I’m personally not interested in requiring a model that requires us to throw away a ton of perfectly good RAM to get an “simpler" programming model - particularly on that adds so many tradeoffs."
Yes, they had GC working with Objective-C but there were so many problems with it that they dropped the GC in favor of ARC years ago. By the time Swift came along, GC with Objective-C was no longer an option.
Chris Lattner was already working on Swift when the decision to drop GC was made. Guess who made the decision? Chris Lattner. If anything, GC was dropped because of Swift, not the other way around.
Generally data lifetime in rust is fully deterministic and the borrow checker can statically determine when data should be deallocated. If for whatever reason you do need reference counted semantics there are options in the stdlib (alloc::rc).
And to elaborate on this, there's a namespace clash: Arc in Rust is _atomic_ reference counting, and Swift is _automatic_ reference counting, which, even more confusingly, is implemented using atomic reference counting in my understanding.

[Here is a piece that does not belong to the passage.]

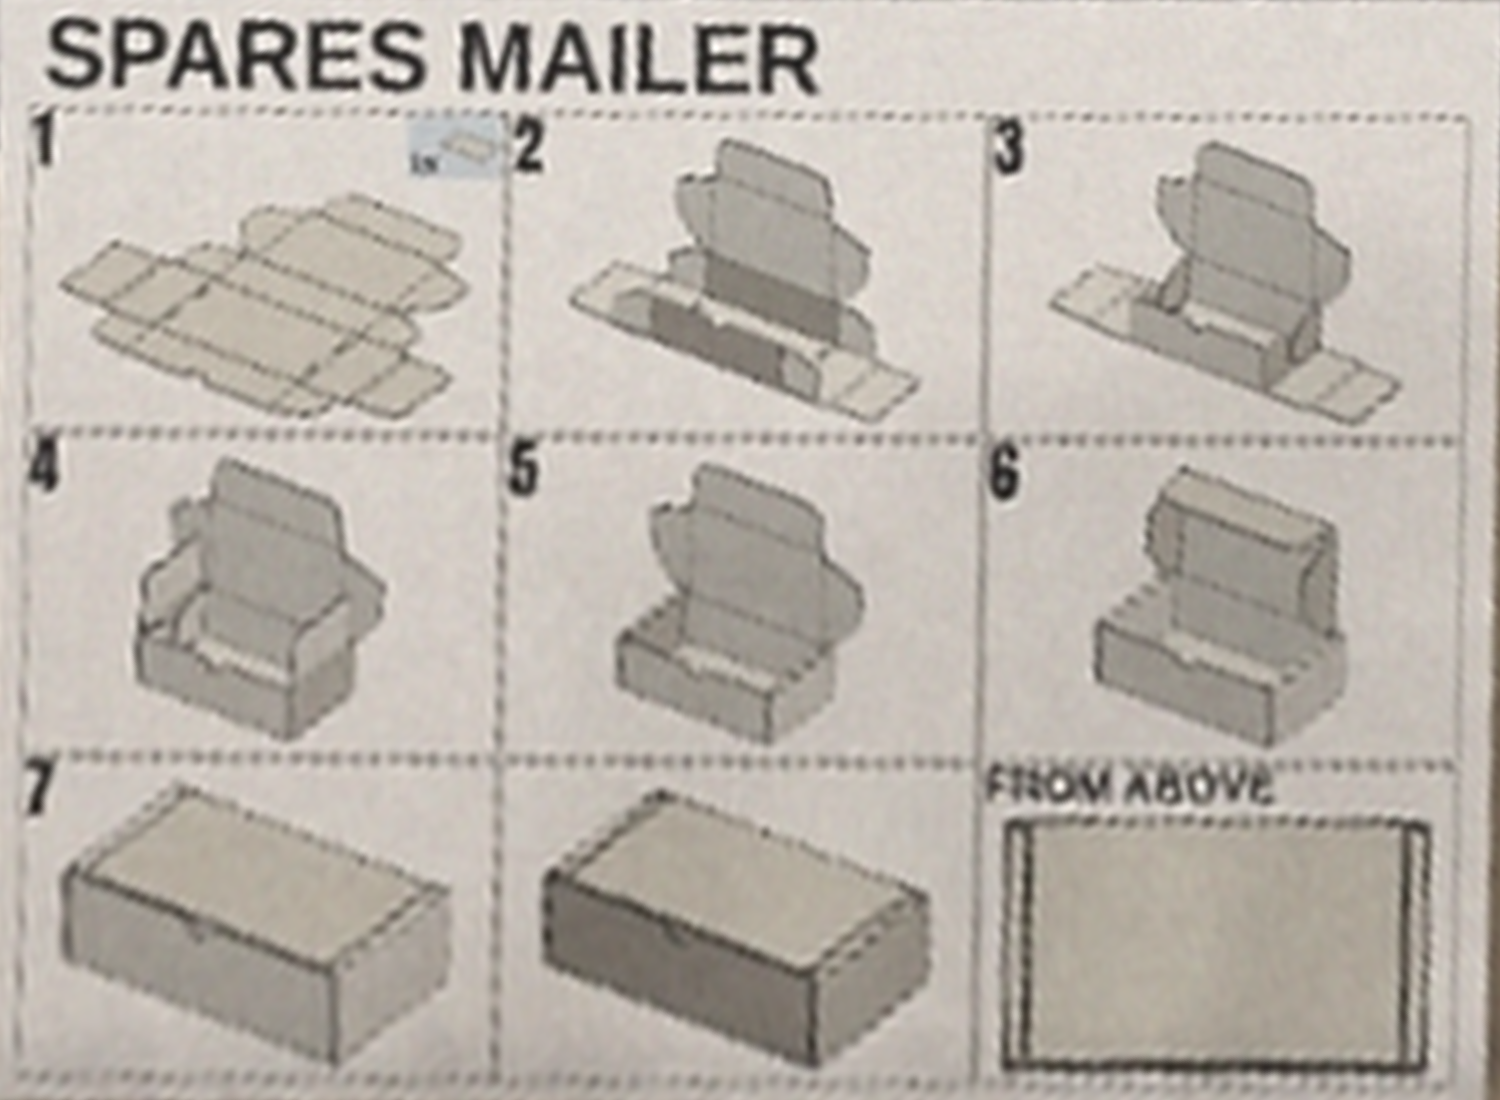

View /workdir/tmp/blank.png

Automatic reference counting inserts all of the refcount bumps. In Rust, you have to write the up count yourself, but not the downcount.

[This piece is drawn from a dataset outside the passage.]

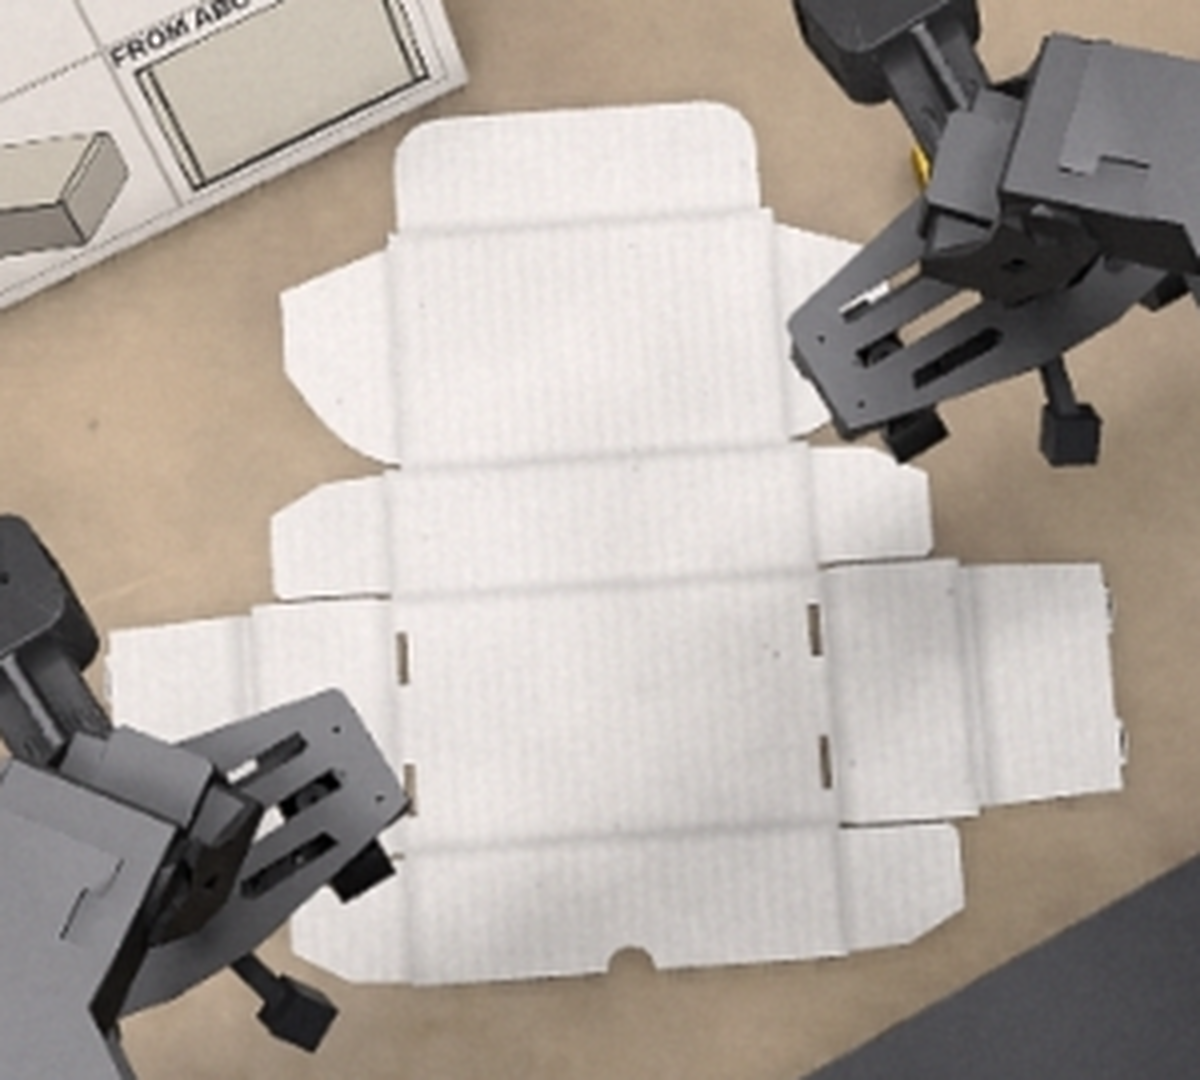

But, reference counting isn't used very often, at least in my experience. It's very useful when you have non-scoped threads, though.
As far as I can tell, the impl of Arc and ARC are actually basically identical at the high level, with the only major diff being ARC only keeps 32-bit counts on 64-bit (so they only waste one pointer of space).
Everything else is just where retain/release (clone/drop) calls are made. Rust is insanely good at not frobbing counts because you can safely take internal pointers and move pointers into a function without touching the counts at all. Swift has lots of interesting optimizations to avoid touching the counts, but it's hard to compete with a system that has so much great static information related to liveness of pointers and values.
As a simple example, consider this code (which is conveniently valid Swift and Rust, modulo snake_vsCamel):
let x = make_refcounted_thing();
foo(x);
This code in isolation will always not frob counts for Rust. This code may not frob counts in Swift, depending on what follows `foo`. In particular if foo is in tail position (or at least tail-position-for-the-life-of-x), then we can avoid frobbing, because we know foo's final operations will be to release its function args. foo may in turn punt releasing its function args to anyone it passes them to as a tail call. Note that Swift and Rust both have the usual caveats that "less is a tail call than you think" thanks to side-effecting destructors.
The takeaway is that Rust's default semantics encourage releasing your memory earlier, which in turn means less traffic on the reference counts. Particularly interesting is that in Rust, you can run a function arg's destructor earlier than the end of the function by moving it in to a local variable. In Swift, I do not think this is possible (but I wouldn't be too surprised to be wrong -- Swift has tons of special attributes for these little things).
As an aside, I like that Apple is betting the farm on ARC. I wish I could have been a fly on the wall when they were discussing ARC versus GC.